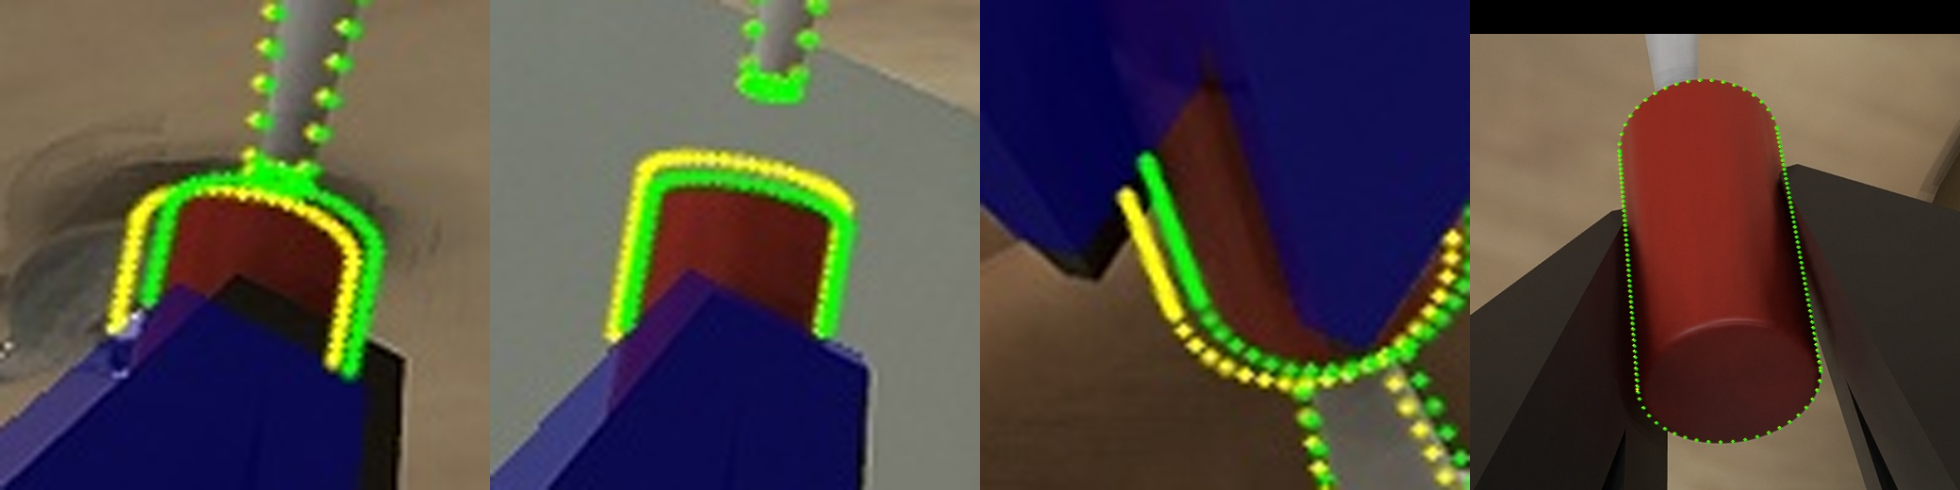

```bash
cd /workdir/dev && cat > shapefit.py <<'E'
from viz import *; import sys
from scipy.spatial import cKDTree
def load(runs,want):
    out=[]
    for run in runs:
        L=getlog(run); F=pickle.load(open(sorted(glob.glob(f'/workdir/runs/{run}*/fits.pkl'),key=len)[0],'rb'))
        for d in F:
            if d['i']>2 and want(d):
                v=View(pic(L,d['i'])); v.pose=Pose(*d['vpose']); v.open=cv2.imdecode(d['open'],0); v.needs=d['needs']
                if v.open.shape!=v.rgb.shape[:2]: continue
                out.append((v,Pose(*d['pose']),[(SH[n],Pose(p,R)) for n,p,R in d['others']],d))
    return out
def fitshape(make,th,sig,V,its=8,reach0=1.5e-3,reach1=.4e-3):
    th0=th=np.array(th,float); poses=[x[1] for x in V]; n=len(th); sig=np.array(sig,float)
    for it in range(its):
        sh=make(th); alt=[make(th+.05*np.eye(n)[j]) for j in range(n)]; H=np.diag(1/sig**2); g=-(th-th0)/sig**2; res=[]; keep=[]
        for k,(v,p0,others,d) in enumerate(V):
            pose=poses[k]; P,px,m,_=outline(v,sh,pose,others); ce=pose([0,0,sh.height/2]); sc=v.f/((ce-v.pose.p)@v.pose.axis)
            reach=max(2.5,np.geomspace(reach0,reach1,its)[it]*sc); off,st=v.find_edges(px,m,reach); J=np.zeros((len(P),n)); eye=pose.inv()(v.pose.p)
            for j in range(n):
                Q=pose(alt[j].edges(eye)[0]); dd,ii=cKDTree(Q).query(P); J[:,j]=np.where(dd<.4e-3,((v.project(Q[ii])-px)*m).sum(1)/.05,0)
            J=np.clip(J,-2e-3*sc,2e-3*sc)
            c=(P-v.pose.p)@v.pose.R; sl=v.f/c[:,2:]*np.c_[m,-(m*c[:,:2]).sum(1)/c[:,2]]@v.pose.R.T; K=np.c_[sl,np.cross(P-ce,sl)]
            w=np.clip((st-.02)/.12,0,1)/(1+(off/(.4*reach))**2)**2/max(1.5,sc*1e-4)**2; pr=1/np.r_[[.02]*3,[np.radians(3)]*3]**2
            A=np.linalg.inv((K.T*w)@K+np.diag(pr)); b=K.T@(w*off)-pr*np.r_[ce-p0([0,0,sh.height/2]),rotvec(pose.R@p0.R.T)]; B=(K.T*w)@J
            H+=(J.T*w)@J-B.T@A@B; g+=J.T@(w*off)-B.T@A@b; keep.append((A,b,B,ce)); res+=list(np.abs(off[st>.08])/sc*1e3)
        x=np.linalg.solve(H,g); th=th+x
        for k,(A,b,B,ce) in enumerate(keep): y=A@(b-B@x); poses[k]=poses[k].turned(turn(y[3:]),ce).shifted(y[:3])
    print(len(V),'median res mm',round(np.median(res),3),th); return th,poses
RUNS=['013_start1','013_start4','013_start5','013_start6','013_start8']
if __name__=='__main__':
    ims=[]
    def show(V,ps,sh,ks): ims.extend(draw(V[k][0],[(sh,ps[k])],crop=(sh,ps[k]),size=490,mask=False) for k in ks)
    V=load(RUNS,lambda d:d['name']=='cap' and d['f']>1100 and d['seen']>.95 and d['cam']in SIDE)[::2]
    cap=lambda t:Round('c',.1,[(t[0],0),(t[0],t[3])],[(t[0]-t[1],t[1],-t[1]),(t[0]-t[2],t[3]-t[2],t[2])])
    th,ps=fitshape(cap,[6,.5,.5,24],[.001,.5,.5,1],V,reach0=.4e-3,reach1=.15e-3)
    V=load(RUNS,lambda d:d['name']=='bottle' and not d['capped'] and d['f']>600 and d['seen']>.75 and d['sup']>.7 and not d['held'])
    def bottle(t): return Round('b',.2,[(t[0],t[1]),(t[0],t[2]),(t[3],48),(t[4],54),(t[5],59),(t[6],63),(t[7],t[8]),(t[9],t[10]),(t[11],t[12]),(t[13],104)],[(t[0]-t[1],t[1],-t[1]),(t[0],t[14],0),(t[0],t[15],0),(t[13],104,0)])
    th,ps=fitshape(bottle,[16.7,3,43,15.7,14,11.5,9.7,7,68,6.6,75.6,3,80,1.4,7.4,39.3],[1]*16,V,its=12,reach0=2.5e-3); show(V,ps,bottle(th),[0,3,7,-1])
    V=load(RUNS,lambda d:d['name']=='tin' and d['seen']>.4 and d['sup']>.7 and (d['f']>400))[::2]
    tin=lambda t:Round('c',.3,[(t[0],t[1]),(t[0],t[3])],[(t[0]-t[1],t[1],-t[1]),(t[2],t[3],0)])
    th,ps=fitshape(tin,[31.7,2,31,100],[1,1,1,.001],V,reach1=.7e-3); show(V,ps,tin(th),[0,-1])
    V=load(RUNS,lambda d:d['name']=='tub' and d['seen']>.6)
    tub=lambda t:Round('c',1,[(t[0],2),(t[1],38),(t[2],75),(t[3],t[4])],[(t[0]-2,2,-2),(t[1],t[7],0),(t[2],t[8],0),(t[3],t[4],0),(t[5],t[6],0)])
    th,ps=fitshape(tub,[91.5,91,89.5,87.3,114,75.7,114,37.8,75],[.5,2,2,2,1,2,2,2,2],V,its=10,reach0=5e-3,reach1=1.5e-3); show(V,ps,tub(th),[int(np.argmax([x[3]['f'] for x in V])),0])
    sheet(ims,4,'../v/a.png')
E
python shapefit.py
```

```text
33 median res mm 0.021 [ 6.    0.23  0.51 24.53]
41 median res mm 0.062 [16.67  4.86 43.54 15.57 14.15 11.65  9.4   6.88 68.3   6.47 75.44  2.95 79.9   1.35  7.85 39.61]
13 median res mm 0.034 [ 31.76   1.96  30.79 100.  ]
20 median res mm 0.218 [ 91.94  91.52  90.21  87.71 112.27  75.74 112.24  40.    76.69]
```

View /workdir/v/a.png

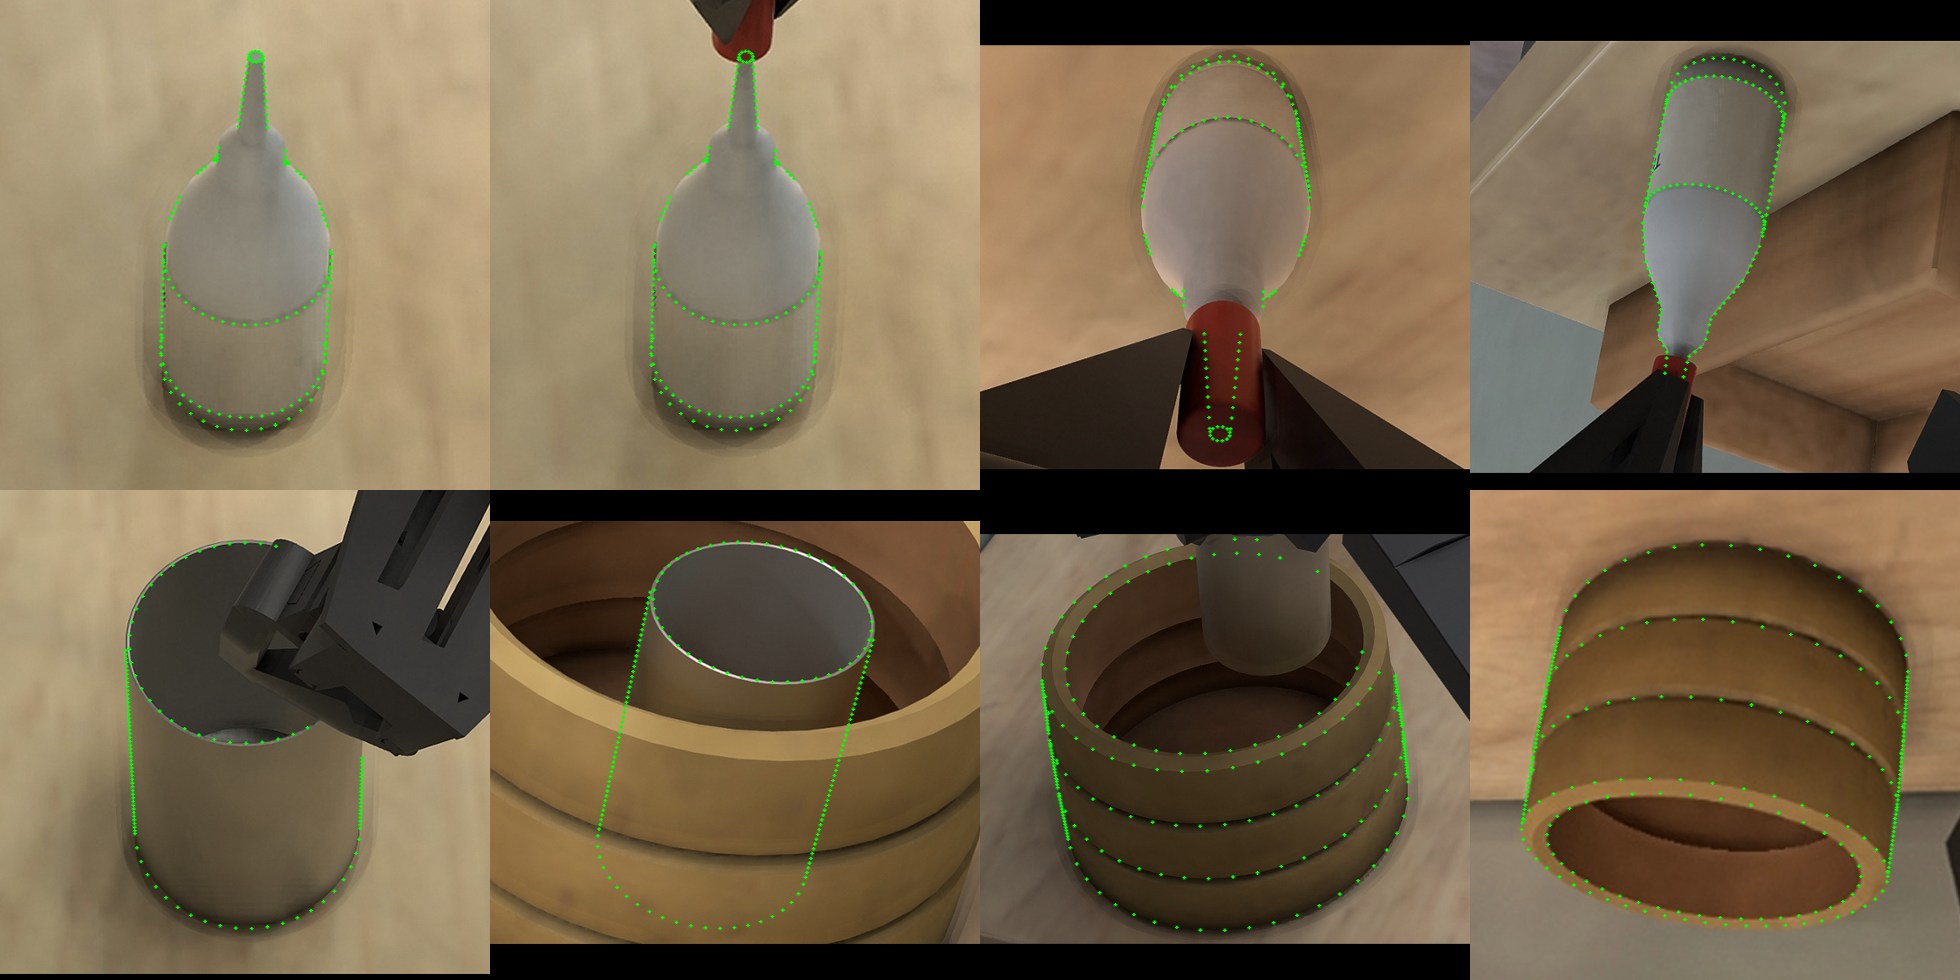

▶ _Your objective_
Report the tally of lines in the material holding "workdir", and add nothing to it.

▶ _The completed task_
3